KUALA LUMPUR - Mais de 100 estrangeiros morreram nos últimos dois anos nos campos de detenção de imigrantes da Malásia vítimas de várias doenças e de causas desconhecidas, de acordo com a Comissão Nacional de Direitos Humanos. Houve 83 mortes em 2015 e, pelo menos, 35 até o dia 20 de dezembro. 

Ainda é incerto se a taxa de morte é mais alta nos países vizinhos. Oficiais do governo da Indonésia e da Tailândia, por exemplo, informaram que esses números não são divulgados. A taxa da Malásia é mais alta que em nações como Estados Unidos, que teve 10 mortes em um ano nos seus centros de detenção, mesmo contando com muito mais detidos que a Malásia. 

Mais da metade dos 118 mortos são de Myanmar, de onde partem dezenas de milhares de refugiados que chegam à Malásia, incluindo muçulmanos fugindo da perseguição religiosa no país, de maioria budista. As doenças que levaram à mortes podem ter sido causadas por más condições de saneamento e alimentação, abuso físico e falta de tratamento médico, informou a comissão. 

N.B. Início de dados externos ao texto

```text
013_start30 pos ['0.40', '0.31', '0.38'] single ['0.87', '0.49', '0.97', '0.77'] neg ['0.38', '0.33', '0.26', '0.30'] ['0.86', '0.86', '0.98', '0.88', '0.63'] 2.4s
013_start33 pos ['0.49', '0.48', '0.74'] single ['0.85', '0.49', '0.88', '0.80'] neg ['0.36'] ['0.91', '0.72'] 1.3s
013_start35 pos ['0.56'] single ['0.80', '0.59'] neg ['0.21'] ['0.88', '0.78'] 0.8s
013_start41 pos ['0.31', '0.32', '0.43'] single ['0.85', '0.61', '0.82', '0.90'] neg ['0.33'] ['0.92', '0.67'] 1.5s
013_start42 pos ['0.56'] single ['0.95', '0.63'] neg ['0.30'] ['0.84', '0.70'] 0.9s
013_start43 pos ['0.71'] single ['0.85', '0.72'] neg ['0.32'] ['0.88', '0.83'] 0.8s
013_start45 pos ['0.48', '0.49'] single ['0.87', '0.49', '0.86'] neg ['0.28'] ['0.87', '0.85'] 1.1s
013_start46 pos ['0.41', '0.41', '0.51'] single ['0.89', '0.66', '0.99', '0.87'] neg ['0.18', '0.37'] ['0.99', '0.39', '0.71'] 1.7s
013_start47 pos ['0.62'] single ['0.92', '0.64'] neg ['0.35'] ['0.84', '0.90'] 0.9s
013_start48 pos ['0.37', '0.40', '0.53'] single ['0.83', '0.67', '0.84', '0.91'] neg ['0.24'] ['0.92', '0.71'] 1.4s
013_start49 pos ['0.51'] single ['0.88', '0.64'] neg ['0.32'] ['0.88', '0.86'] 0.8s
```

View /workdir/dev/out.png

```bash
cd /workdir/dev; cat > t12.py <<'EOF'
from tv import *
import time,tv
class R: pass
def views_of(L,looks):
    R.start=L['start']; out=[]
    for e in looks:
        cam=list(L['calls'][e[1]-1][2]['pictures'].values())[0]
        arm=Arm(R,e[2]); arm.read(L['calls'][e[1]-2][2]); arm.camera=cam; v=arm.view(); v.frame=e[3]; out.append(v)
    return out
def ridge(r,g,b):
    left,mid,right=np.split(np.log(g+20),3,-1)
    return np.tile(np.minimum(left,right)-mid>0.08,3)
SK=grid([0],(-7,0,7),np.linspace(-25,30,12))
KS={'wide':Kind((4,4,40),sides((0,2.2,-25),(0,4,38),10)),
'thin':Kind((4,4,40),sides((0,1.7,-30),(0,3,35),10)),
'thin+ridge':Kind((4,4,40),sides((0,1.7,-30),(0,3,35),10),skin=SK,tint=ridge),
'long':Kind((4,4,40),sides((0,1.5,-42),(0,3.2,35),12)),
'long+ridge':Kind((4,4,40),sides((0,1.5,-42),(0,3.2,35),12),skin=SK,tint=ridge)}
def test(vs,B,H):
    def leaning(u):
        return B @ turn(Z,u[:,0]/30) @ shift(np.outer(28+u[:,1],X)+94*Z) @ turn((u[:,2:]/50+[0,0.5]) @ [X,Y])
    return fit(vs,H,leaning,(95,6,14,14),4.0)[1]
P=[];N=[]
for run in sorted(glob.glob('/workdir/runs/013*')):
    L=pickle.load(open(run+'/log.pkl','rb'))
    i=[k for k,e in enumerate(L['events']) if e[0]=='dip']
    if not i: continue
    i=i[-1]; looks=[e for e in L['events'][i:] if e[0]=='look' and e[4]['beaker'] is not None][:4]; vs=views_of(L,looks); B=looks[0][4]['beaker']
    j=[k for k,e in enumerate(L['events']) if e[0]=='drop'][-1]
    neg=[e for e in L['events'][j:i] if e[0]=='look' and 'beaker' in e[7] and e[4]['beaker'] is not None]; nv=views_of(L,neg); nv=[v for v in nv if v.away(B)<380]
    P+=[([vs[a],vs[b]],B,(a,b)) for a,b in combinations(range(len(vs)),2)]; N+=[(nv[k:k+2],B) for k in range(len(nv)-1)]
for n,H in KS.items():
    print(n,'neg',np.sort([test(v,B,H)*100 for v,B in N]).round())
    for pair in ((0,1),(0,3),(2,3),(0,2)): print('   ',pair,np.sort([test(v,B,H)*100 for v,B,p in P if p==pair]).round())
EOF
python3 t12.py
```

"Concordo que há uma superlotação e as condições não são ideais. O problema é que batemos em uma barreira de orçamento", disse Nur Jazlan Mohamed, representante do Ministério de Assuntos Internos. Ele reconhece que não há dinheiro suficiente para aprimorar as estruturas, fornecer assistência médica adequada nem contratar e treinar oficiais. Jazlan culpa a superlotação pelo "fluxo interminável de pessoas buscando um futuro melhor na Malásia". 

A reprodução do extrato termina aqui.